So here it is, my attempt at an early Bob Dylan-type ballad.  I wanted to tell some kind of a story, but couldn't really think of anything that grabbed me.  In the meantime, I played around with the all-important first line.  Once I'd got that, the story (or rather the situation of an old man waiting for a lift - literally) presented itself readily. 

Recorded in one take, with the vocals through a Rode NTK and the guitar through an SM57 - it doesn't sound half bad, especially when you consider the strings are the self-same strings I boiled for Track 6!

Sunday, 11 September 2011

Song Number 33: Fallen Down

Another one bites the dust...

We're almost there - but let's not get complacent! PLEASE DONATE SOME PENNIES TO PARKINSON'S UK NOW! justgiving.com/songaweek

So what's all this racket at the beginning about?  Well, I had a drum beat playing on the computer, while at the same time importing a CD.  Perfectly in time with the beat, the "Import Finished" noise sounded. 

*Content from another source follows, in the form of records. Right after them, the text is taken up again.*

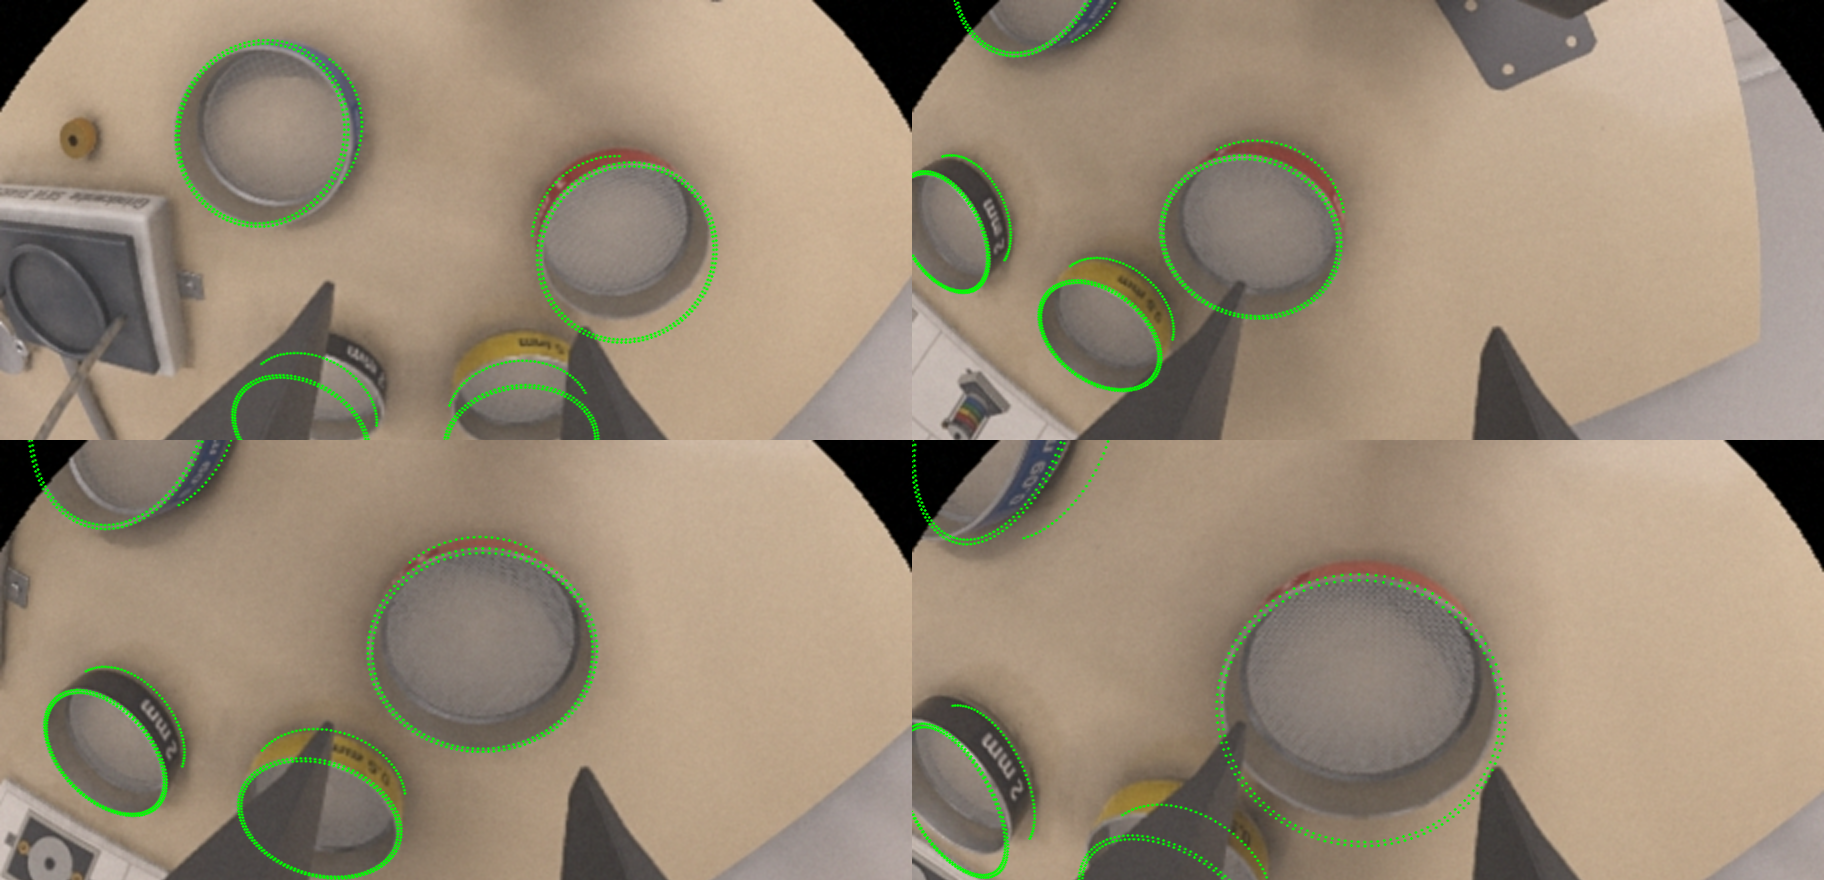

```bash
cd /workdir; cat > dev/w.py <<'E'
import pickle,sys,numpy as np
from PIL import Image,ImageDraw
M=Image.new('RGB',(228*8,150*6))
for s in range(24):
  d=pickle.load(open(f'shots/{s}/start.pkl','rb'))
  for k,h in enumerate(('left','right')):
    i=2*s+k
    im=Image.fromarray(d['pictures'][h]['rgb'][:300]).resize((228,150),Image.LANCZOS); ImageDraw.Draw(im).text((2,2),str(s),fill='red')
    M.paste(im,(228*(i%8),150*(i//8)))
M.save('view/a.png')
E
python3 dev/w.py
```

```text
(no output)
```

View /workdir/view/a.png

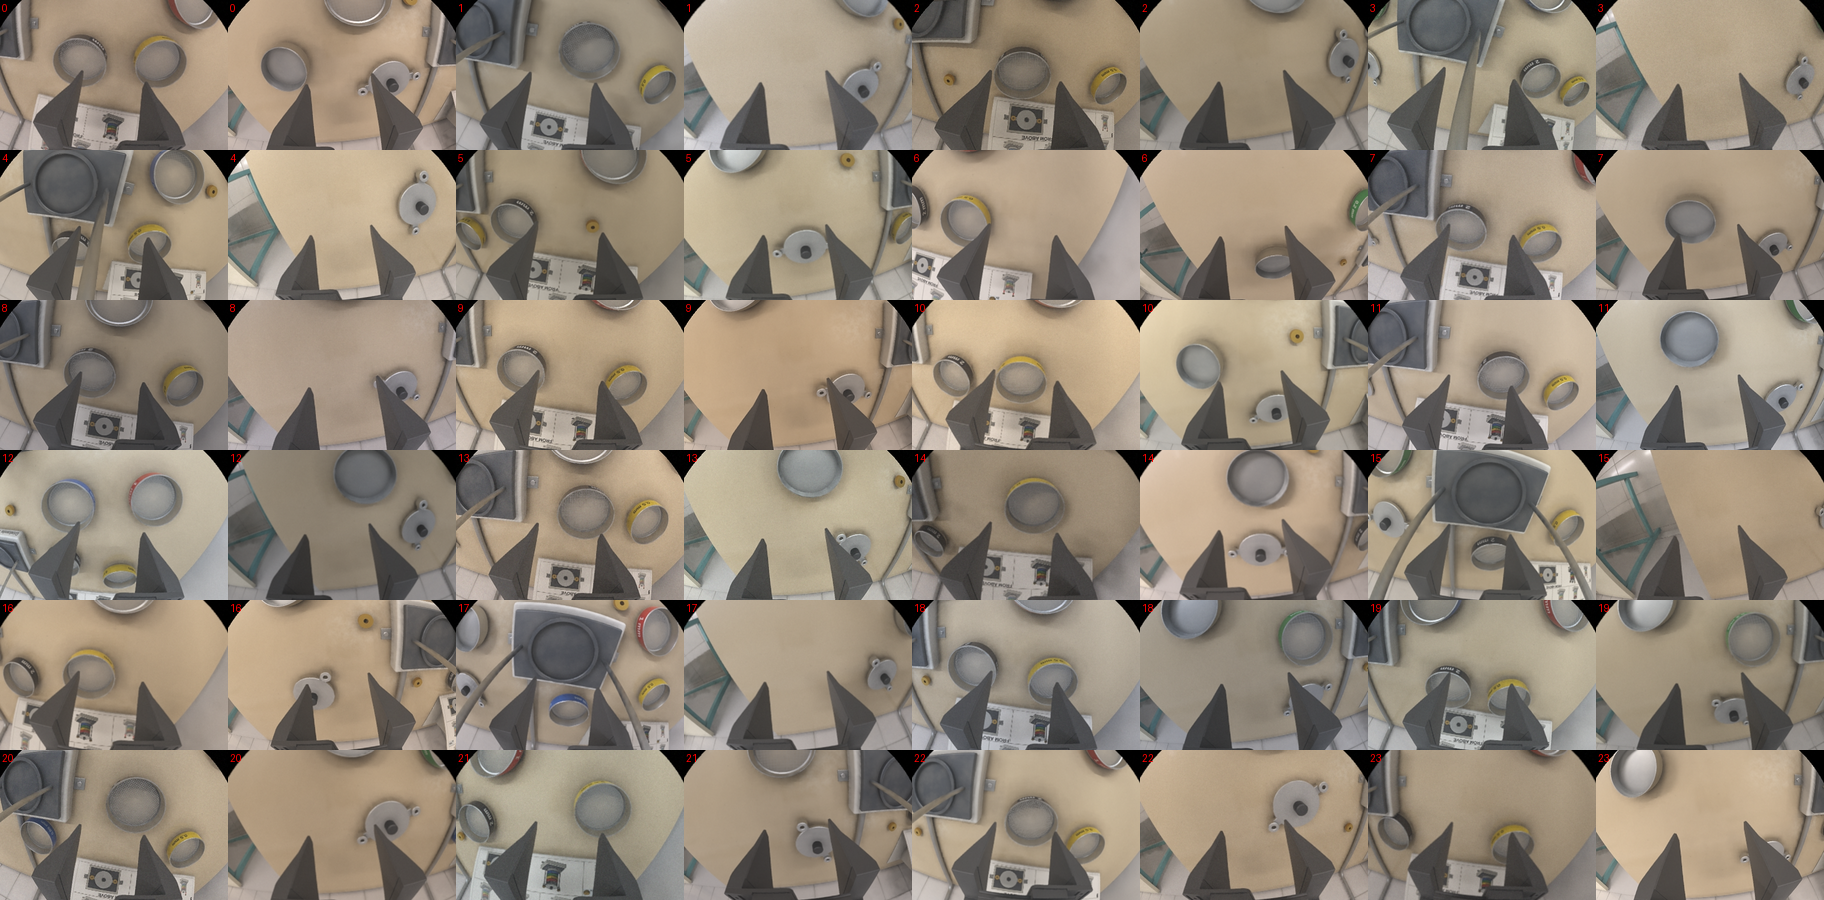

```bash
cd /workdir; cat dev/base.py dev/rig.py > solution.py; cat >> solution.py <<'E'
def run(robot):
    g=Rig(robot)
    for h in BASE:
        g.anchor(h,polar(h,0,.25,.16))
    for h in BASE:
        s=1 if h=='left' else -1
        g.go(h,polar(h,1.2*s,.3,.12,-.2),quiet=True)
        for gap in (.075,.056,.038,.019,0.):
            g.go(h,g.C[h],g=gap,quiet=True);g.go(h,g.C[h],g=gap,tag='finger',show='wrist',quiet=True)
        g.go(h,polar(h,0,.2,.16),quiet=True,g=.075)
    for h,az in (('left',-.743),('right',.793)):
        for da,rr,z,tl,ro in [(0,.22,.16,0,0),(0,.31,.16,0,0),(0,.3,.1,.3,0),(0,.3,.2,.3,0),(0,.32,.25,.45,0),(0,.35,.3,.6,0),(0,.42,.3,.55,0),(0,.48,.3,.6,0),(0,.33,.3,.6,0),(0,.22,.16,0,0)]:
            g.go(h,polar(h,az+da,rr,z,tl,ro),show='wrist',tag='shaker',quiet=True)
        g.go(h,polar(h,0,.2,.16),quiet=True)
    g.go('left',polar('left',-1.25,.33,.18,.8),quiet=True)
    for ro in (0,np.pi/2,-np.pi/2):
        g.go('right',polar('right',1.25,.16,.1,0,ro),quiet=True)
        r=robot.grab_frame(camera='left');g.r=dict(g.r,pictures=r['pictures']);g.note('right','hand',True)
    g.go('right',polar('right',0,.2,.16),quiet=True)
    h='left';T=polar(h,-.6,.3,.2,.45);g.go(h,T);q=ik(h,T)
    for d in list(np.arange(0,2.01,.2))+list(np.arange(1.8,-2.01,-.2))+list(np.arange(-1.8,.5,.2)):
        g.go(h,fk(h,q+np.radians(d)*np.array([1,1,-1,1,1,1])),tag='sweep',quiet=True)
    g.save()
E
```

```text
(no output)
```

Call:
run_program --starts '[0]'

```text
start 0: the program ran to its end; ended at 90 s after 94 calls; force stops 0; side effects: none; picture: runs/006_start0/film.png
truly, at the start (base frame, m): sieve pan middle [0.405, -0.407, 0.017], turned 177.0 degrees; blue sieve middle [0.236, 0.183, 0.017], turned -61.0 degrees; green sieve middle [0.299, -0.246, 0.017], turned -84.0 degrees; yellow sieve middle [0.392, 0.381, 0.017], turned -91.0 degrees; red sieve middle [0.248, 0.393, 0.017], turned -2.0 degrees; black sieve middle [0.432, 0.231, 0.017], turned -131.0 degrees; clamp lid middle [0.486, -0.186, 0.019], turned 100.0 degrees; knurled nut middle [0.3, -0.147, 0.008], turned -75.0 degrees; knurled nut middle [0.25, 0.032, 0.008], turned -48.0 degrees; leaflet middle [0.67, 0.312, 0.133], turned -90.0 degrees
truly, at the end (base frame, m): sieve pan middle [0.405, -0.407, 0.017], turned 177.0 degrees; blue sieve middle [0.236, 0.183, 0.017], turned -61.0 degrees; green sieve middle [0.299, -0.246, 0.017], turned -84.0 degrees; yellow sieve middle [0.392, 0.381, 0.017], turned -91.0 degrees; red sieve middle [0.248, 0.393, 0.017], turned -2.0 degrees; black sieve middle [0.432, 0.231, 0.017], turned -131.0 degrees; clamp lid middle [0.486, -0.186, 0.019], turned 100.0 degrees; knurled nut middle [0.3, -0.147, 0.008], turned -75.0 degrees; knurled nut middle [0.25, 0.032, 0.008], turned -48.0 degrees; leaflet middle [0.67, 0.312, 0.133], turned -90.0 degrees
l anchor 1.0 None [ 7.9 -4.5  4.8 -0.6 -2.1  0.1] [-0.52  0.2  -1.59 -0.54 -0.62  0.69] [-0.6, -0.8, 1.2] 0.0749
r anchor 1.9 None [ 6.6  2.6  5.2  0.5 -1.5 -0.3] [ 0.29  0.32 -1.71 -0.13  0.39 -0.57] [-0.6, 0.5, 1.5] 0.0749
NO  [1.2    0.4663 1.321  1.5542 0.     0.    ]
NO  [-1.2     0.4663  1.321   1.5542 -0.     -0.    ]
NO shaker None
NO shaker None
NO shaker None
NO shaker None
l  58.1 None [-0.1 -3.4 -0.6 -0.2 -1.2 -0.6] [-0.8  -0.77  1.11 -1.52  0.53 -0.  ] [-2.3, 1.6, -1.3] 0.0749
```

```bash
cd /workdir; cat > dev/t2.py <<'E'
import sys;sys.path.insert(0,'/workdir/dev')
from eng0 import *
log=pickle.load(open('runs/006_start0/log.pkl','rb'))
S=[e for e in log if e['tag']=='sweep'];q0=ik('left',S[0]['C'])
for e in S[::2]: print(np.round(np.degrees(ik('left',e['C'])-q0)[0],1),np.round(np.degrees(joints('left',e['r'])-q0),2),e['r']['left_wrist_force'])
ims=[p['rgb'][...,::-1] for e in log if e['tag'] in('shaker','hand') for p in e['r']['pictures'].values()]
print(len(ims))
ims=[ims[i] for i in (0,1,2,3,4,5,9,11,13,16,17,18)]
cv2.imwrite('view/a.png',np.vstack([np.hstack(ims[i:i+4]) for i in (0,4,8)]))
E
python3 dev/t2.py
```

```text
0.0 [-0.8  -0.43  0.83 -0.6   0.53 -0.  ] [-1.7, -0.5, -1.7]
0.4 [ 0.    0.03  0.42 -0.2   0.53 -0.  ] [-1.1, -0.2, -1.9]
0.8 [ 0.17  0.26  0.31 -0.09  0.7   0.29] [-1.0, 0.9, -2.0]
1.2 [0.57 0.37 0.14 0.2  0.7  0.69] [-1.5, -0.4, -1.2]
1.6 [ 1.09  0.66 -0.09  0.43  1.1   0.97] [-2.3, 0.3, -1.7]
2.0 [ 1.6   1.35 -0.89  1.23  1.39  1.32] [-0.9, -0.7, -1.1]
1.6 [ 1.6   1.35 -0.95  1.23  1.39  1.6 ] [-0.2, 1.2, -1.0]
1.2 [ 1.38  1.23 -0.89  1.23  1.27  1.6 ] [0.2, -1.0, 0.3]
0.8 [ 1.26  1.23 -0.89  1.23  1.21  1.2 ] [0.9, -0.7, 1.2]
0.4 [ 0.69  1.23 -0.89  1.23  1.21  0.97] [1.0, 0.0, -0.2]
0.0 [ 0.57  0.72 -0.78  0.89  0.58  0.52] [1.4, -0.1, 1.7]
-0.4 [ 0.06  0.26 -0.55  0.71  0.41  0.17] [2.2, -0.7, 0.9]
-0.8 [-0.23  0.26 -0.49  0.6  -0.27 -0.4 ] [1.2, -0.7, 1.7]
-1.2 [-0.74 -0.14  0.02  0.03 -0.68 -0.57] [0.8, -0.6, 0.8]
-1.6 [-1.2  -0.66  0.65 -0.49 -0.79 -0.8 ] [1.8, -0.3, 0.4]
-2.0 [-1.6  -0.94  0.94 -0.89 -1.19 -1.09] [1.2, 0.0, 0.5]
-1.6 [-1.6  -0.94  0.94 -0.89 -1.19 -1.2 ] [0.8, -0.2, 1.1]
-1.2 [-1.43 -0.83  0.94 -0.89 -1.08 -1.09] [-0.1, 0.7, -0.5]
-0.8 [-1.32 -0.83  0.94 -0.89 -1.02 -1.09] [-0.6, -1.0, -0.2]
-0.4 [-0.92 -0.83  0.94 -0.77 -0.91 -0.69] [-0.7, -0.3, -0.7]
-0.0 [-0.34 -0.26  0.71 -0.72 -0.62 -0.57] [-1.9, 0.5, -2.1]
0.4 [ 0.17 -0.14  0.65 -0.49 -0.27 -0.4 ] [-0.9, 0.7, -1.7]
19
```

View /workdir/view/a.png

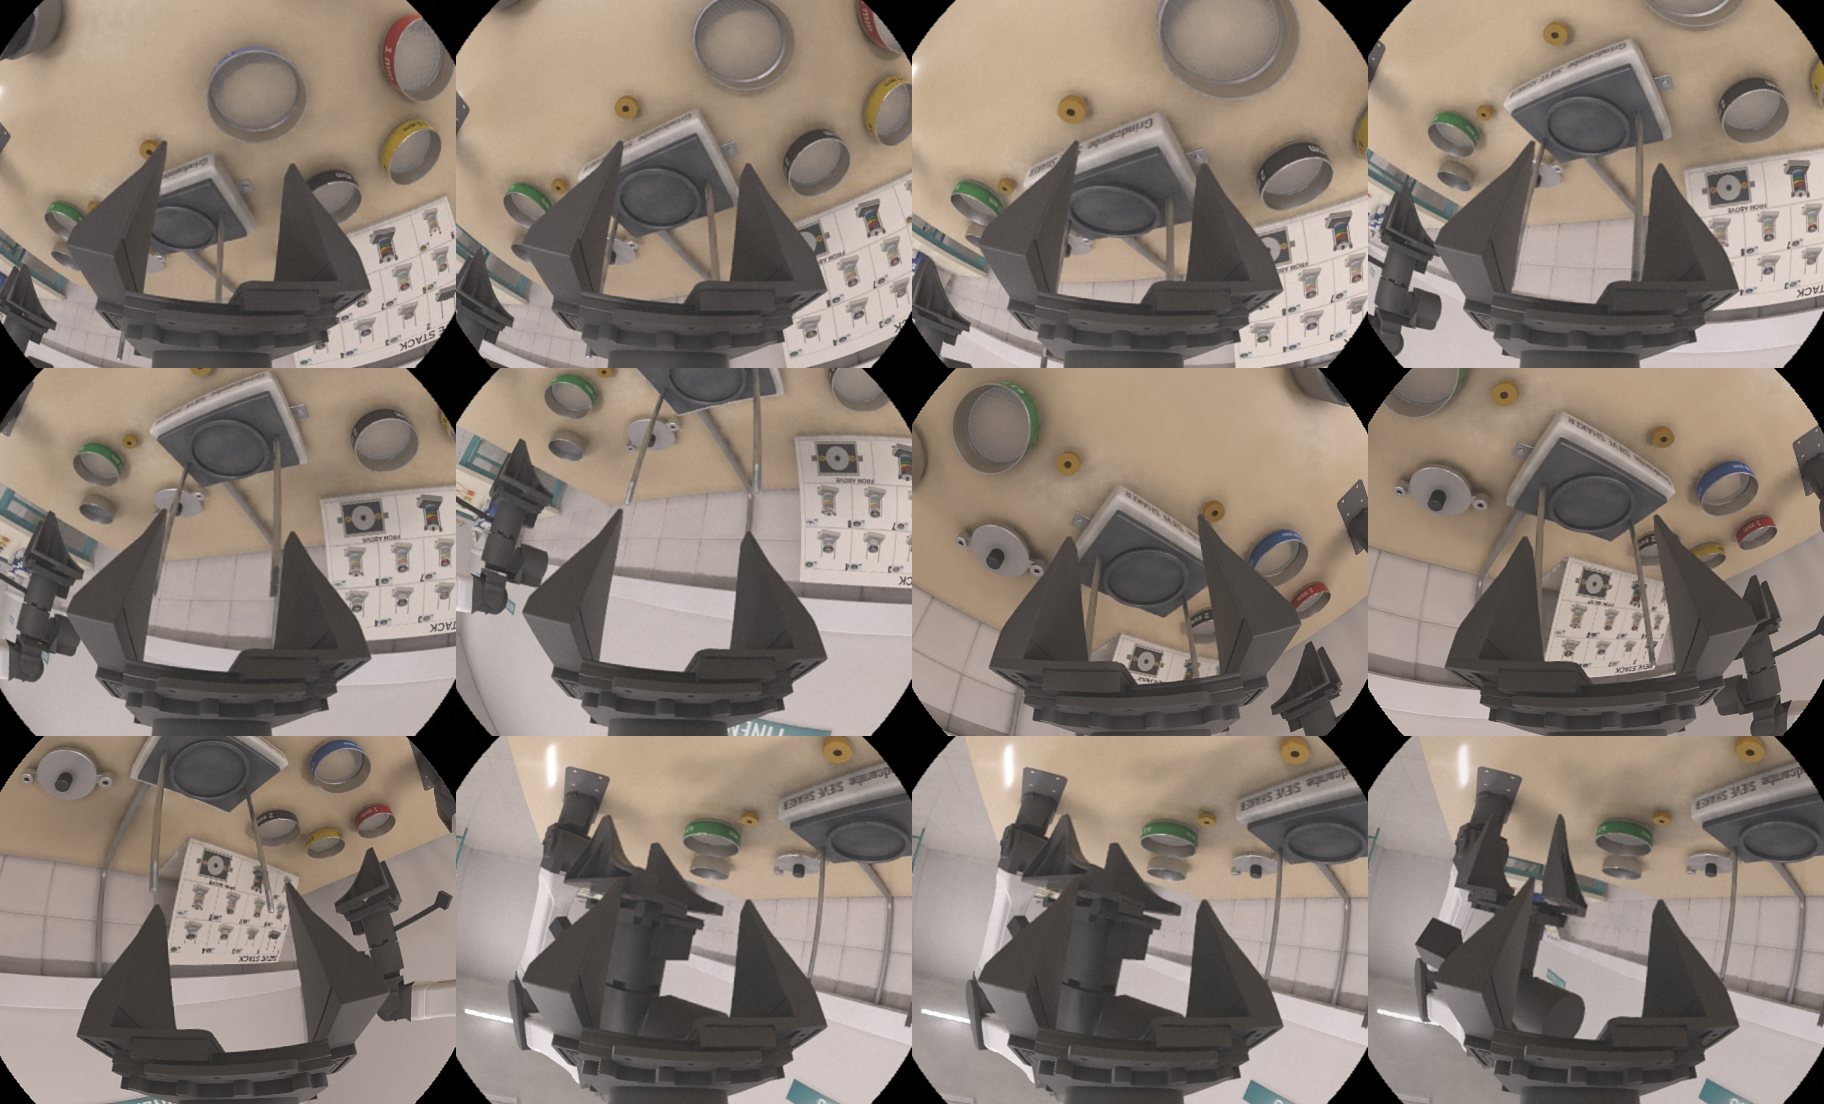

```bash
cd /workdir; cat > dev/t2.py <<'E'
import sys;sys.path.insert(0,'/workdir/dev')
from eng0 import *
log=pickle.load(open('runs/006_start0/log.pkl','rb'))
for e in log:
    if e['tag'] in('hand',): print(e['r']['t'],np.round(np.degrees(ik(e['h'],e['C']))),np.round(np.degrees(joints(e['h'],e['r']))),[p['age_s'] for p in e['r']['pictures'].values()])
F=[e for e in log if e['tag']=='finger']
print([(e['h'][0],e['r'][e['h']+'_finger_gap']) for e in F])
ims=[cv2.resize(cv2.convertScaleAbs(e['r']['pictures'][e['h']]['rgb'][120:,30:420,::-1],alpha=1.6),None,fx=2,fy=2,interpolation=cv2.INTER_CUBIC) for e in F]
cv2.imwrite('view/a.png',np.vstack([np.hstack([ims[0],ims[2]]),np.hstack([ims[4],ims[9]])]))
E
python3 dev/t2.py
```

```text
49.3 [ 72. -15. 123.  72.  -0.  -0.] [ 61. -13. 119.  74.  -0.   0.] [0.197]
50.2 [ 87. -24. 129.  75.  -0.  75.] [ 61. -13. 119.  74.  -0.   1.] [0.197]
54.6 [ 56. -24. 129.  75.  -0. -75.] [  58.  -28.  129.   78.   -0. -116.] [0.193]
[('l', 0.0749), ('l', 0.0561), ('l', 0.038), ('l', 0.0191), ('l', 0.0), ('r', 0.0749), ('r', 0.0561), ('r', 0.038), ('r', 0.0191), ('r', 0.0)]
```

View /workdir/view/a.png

And that's about that, really.  Transposed melody in the second verse - I like doing that.

Rehearsal today in readiness for the Bedford Gig on the 27th September!

Thursday, 8 September 2011

Bohemian Rhapsody and other maulings!

Great fun at the Guildford Tup last night, listening to some cracking performers and meeting some lovely people.  The set included plenty from the Song A Week repertoire, as well as a dust-off of Work To Do  and a totally off-the-cuff rendering (if that's the word) of Bohemian Rhapsody!

What's wrong with Brian's face?!

Particular thanks to John Siely, who has challenged me to write a song with a particular title - come down to the open mic at the same place on 21st September to hear the result!

Also, hallo to Michael the Magpie from Apex Corner McDonald's!

Next on the agenda:

Tuesday 27th September, The Bedford, Balham


Plenty of parking at the Sainsbury's across the road (at least there was last time), and the station (National Rail and Northern Line Tube) is just around the corner.

The night also features Big Mamma's Door (excellent blues band) and Anna Phoebe (classic rock electric violinist. Yes!)

This is my favourite venue in the capital, with the best sound and a great atmosphere. The gig will also be streamed live on the internet at http://www.justin.tv/thebedfordlive

We'll be on pretty late (somewhere between half nine and ten, I reckon), but get down early to see the rest of the acts, too.

And in the meantime, I've got the next three songs all on the boil at the moment.  It's a busy few days/weeks/months ahead, but I'm confident about catching up and getting these songs done and dusted. 

If you're new to the site, check out the "Why Parkinson's" page, and have a flick through the songs (the "Just The Songs" page might be most useful there), and please, please, please donate some money to Parkinson's UK.  I'm not doing this for the good of my health, you know!

Thursday, 1 September 2011

Song Number 32: Last Time You Break My Heart

And that's it for tonight...

There's a bonus point for anybody who can guess where the drumbeat at the beginning comes from. 

More fiddling in the studio for this one, though the title/chorus came to me in one go before I set foot in there.  The second verse ("I'm taking steps...") is a bit of a Talking Heads reference and there's a Linn drum machine clap in there I've been wanting to use for ages.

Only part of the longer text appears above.